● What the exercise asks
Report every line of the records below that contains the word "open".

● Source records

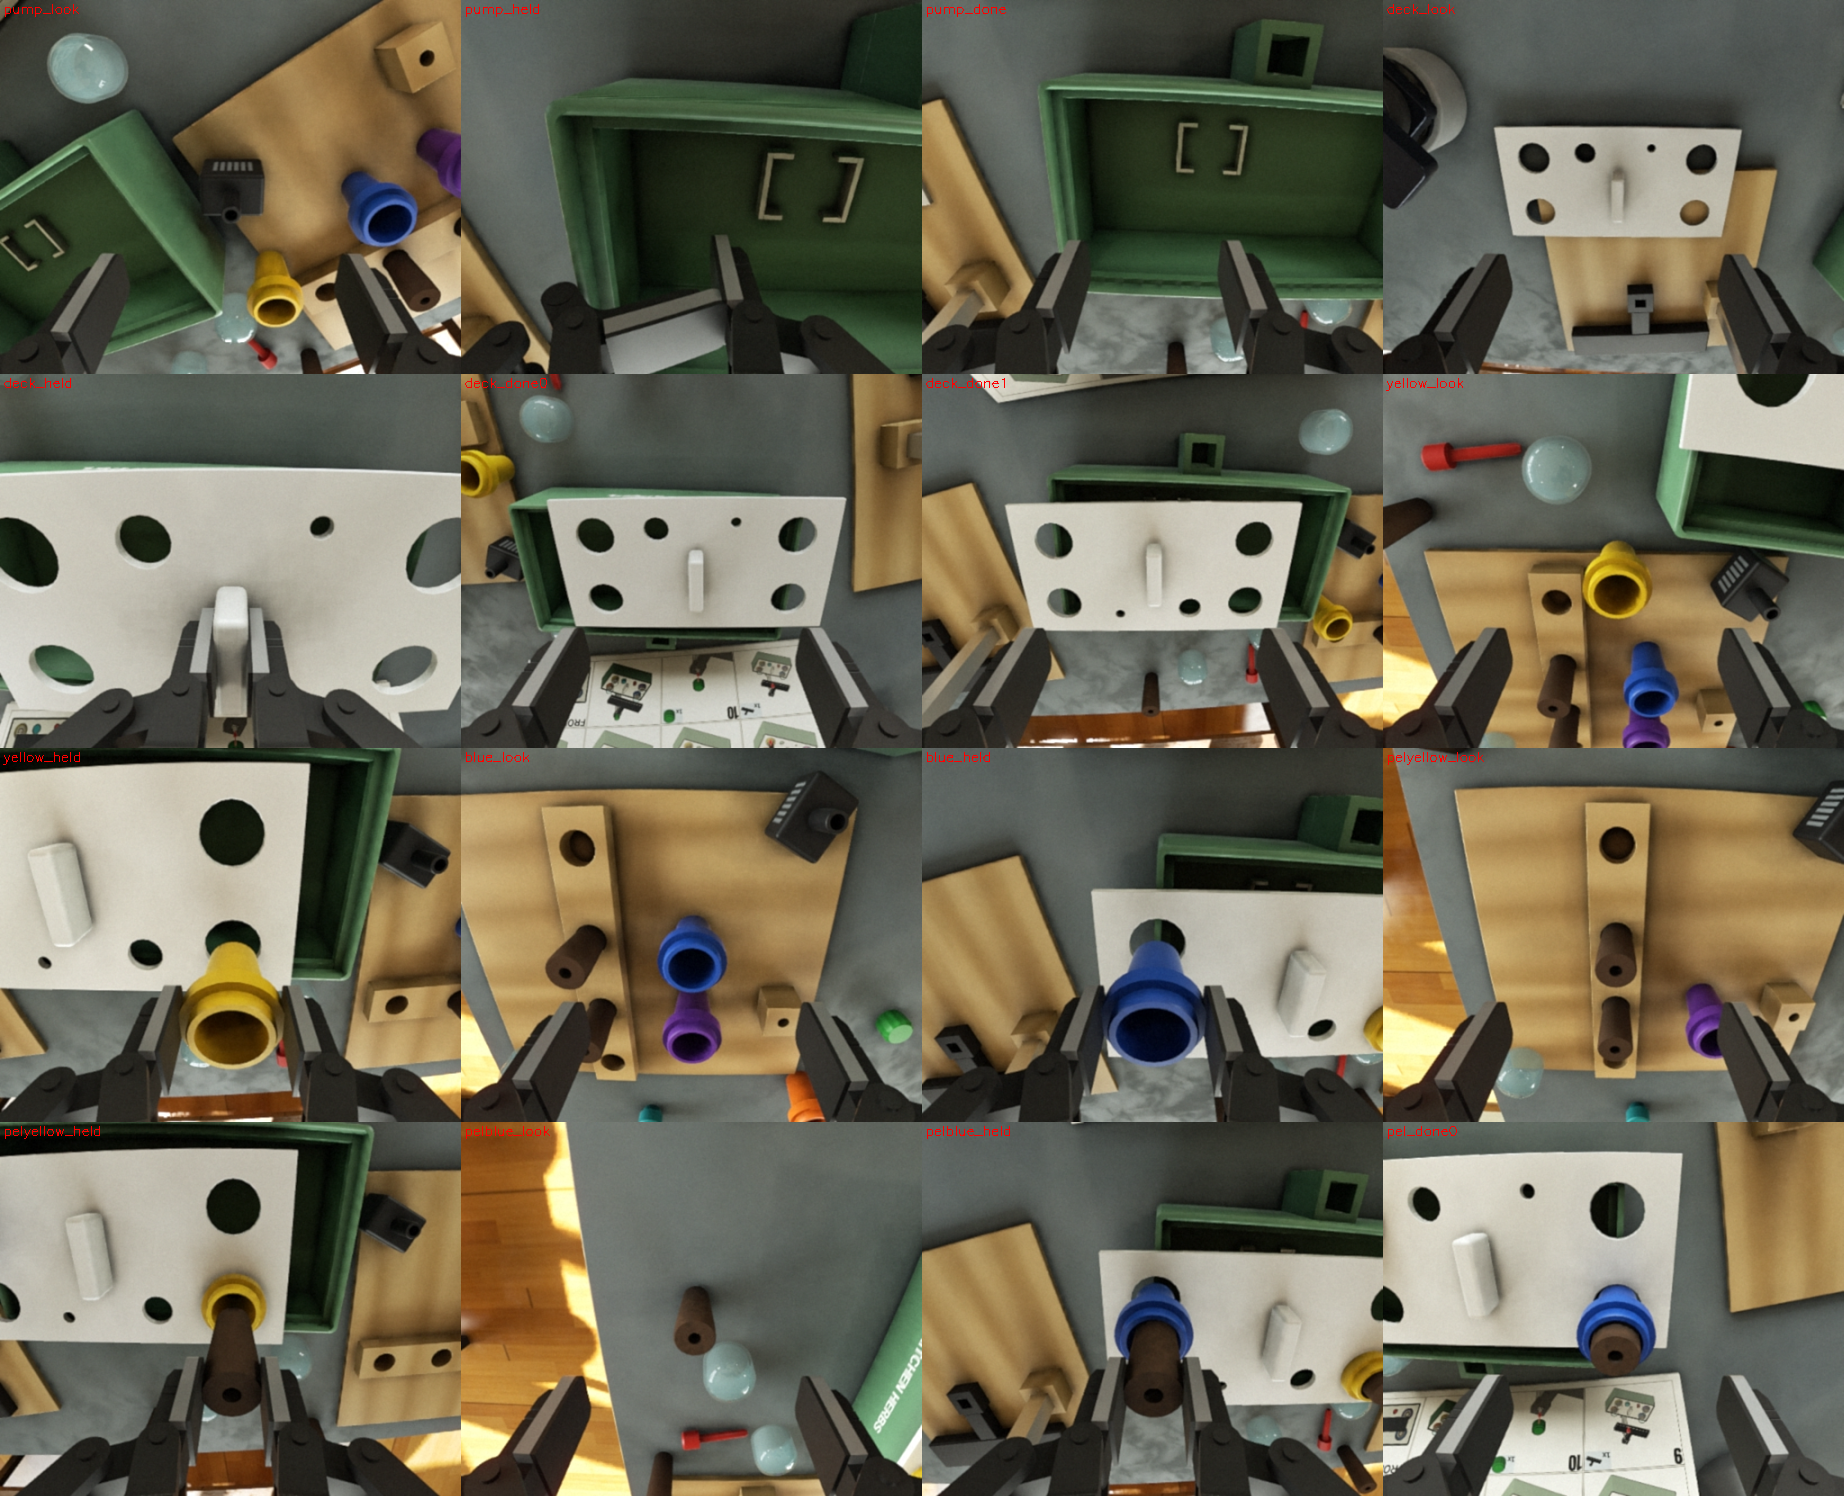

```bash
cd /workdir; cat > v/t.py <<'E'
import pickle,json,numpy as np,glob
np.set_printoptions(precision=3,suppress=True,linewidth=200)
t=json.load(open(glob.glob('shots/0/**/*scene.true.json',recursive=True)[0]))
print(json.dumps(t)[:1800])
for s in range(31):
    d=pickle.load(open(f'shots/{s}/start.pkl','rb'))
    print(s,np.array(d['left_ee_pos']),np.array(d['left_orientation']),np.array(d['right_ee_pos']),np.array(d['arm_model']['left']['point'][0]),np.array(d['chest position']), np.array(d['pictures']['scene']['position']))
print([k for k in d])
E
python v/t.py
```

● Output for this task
t=json.load(open(glob.glob('shots/0/**/*scene.true.json',recursive=True)[0]))
    d=pickle.load(open(f'shots/{s}/start.pkl','rb'))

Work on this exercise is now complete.